E o que mais corre é Mascherano, o meio-campo defensivo do Liverpool, transformado em indiscutível pelo vazio de um 5 de hierarquia desde a retirada de Redondo. Gago se trancou no Madri e Banega apenas balbucia no Valencia. À frente de Mascherano jogará Verón, 34 anos, que é o capitão depois de ressuscitar o Estudiantes de La Plata, campeão da última Copa Libertadores depois de vencer o Cruzeiro brasileiro.

A caminho da Copa da África do Sul, Messi só marcou dois gols, cinco a menos que o goleador do Brasil, Luis Fabiano, e seis a menos que o líder dessa classificação, o boliviano Joaquín Botero. "Não encontrou seu lugar", aponta Cappa. "No Barça tem um funcionamento definido há muitos anos, na seleção não", acrescenta. Mas na noite de sábado deverá ser determinante. Foi o que pediu Maradona. "Lío (Messi) tem de se tornar homem de uma vez. Não pode ser mais o garoto, a promessa", adverte Diego.

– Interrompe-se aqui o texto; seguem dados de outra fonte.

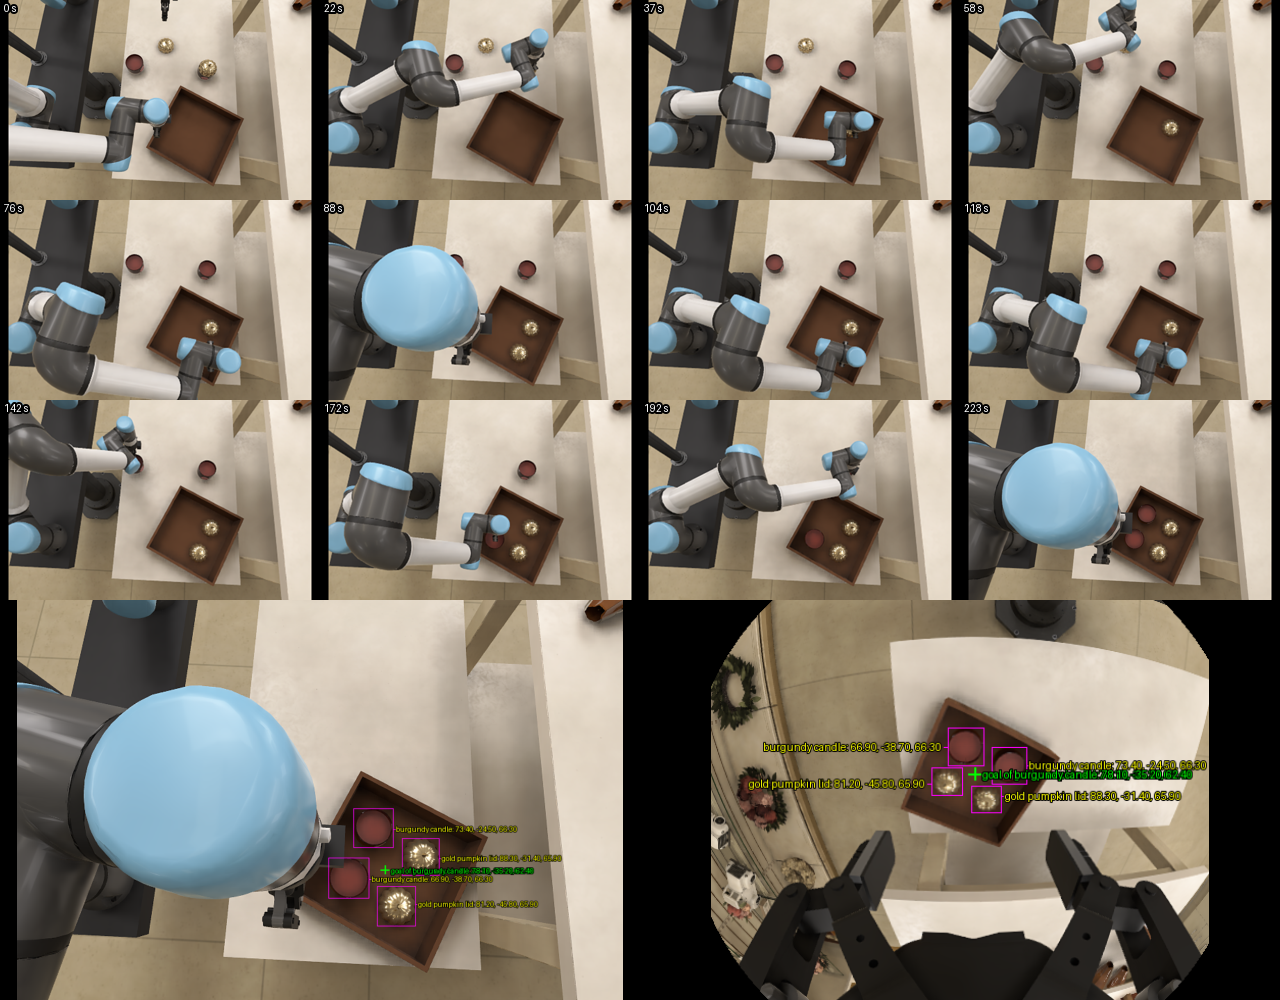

E o atacante do Barça levou isso tão a sério que adiou seus compromissos comerciais e, em uma partida de treinamento, marcou cinco dos sete gols da Argentina. A Pulga joga em casa, já tem 22 anos e há quatro estreou na seleção contra a Hungria. Tanto ele como Tévez já sabem como atuar. "É preciso ter muita mobilidade para subir. Os defensores deles são grandões", sugere Tévez. Na espera está Palermo, a última surpresa na lista de Maradona. "El Loco" volta à seleção aos 35 anos, dez depois de sua última aparição, na Copa América de 1999, onde errou três pênaltis em uma mesma partida contra a Colômbia. Sua presença, segundo Cappa, se explica caso a equipe precise com urgência de um cabeceador para o último tempo. Higuaín continua sem ser convocado por Deus.

Palermo ficou paralisado quando recebeu a ligação de Maradona. O atacante Eduardo Salvio, de 19 anos, ainda lembra da impressão: "Cada vez que estava ao meu lado na concentração ou mesmo quando veio ao meu quarto me contar, continuava me impactando". Como influi em um vestiário ter um mito como treinador? "A primeira impressão é favorável", responde Cappa, "a segunda também é favorável, mas na terceira o jogador quer um treinador, e não um mito."

O treinador brasileiro Carlos Dunga, velho rival de Maradona na Copa da Itália em 90, confia no conjunto que ganhou a Copa das Confederações com uma novidade: Adriano, que costuma marcar contra a Argentina e que se recuperou no Flamengo. Seguindo o manual de Dunga, o Brasil tentará aproveitar as jogadas estratégicas e a velocidade no contra-ataque de Robinho, Kaká e Luis Fabiano. "Vão nos bater, como sempre", resigna-se Robinho, enquanto o lateral Maicon teme uma emboscada devido às dimensões reduzidas do campo. A partida será jogada em Rosário e não em Buenos Aires porque a população do interior é mais efusiva que a da capital. "É um campo parecido com o do Boca, onde se nota mais a pressão da torcida", explica Cappa. As mensagens de Maradona giram nesse círculo do emocional: "Quem passar ao lado de um com camisa amarela vai ter de correr".